What that means is that the PHP language processor has everything built in to interact with the Apache server (or nginx, lighttpd, etc.) and run a script when a URL is requested on the server. That script will inherit an environment that includes get variables (the "query" part of the url), post variables (passed in as the body of the request), and various information about the http request, the web server, etc. All of that is presented to your script without you having to do anything else. On the other side, your script just needs to "print" and the information will make it out to the web browser on the other end.

Ruby is a very different beast.
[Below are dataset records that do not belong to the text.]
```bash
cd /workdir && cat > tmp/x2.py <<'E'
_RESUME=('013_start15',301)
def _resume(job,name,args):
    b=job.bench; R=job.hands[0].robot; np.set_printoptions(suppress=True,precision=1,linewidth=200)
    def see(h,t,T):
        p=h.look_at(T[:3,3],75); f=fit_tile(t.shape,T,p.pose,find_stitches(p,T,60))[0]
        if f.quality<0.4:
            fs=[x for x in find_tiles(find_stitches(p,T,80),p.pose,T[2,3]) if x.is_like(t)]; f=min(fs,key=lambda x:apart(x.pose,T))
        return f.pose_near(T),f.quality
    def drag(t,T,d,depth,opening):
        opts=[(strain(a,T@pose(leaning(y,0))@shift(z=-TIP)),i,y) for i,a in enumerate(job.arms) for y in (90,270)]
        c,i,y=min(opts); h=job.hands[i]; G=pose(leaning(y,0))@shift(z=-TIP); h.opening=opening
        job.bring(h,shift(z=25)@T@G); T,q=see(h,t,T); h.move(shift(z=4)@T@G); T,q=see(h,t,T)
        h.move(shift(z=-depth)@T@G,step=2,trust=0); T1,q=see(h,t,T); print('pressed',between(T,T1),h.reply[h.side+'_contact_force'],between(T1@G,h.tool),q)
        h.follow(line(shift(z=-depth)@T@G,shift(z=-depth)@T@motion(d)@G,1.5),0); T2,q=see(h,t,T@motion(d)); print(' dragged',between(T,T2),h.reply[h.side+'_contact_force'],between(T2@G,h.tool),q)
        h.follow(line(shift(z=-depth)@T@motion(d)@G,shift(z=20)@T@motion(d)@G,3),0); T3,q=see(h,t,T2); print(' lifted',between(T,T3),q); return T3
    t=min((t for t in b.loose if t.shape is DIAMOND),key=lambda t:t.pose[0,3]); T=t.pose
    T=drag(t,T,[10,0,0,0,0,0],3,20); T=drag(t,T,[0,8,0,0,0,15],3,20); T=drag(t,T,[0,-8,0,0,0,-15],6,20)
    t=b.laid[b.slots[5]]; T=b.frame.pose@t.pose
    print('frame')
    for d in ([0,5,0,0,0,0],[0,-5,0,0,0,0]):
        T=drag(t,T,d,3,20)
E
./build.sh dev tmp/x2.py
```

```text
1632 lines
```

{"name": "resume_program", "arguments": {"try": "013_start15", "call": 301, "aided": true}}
It's a general purpose language that wasn't built specifically for use on a web server, so to get this same functionality you have to use some sort of framework - even if it's just a gem - to get information from the server that you'll need as well as to put together an outbound response to the web browser on the other end.

The easiest way to get that functionality is to use Sinatra.

http://sinatrarb.com/

As you can see on the home page, you create a really simple script like this:

require 'sinatra' get '/frank-says' do 'Put this in your pipe & smoke it!' end 

Then, in the browser you go to http://whatever.com/frank-says and it'll show "Put this in your pipe & smoke it!".

You still need something to connect Apache and your Sinatra application if you're using Apache, and it'll probably be Passenger or something like it. Alternately you can use a Ruby web server such as Puma.

Edit:

Here's a good article discussing Rails::API vs. Sinatra vs. Grape:

http://blog.scoutapp.com/articles/2017/02/20/rails-api-vs-sinatra-vs-grape-which-ruby-microframework-is-right-for-you

Definitely worth a read, also.

4 Comments

Thanks for the info. However I need it to remain as a single file that then gets processed via ERB.new. So can't use Sinatra etc.
Sinatra apps can be a single file, and can process ERB.
Yeah, if you'd bother to follow the link you would find single file examples that include erb templates.
No what I mean is that the processing is done by something else (Jekyll Rack) that has been modified to run ERB files. So therefore I can't pull in another framework.